Il peso delle parole

La formazione esige tempo. Prima si mette in ordine questo settore e meglio è. Ad esempio, affrontiamo i profili professionali degli insegnanti e in particolare degli insegnanti che hanno il compito specifico della specializzazione per l’integrazione. Ma non fermiamoci lì: in parallelo, cerchiamo di avere la stessa attenzione per le figure degli educatori sociali ovvero quelle figure professionali che non fanno parte del sistema sanitario in senso stretto – questi ultimi è bene chiamarli educatori professionali, come il decreto fatto dall’allora ministro della Sanità Bindi aveva indicato, distinguendo gli educatori sociali che fanno parte dell’extrasanitario in un senso rigorosamente amministrativo. Certamente, la cura della salute, connessa alla qualità della vita, non è un compito unicamente delle figure sanitarie, ma anche delle figure sociali.

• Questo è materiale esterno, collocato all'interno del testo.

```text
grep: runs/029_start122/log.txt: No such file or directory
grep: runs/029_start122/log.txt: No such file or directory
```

I due profili professionali richiamati hanno bisogno di interagire con altri profili professionali quali quelli che sono più sicuri di sé – e questo potrebbe essere un limite perché una sicurezza impedisce di avere una autoanalisi precisa – quali quelli del Neuropsichiatria Infantile, dello Psicologo, dello Psicologo Cognitivo e altri, Logopedista e Assistente Sociale.

Il sistema cura interagisce con il sistema educante, formando un solo sistema. E’ interessante utilizzare questo modo di esprimersi facendo vivere il termine ‘cura’ non in senso strettamente farmacologico-medico, ma nell’accezione più ampia del “prendersi cura”, dell’accrescere le caratteristiche che possono dare qualità alla vita degli individui e della società. Questi ultimi due termini – individuo e società – possono anche essere vissuti e organizzati come contrapposti. E’ ciò che risultava chiaramente dalla “confusione” fra “insegnamento individualizzato” e “insegnamento individuale”: emerge da un’impostazione organizzativa basata sulla contrapposizione secondo la quale la buona riuscita individuale è più realizzabile se viene abbandonata la troppa attenzione alla dimensione sociale.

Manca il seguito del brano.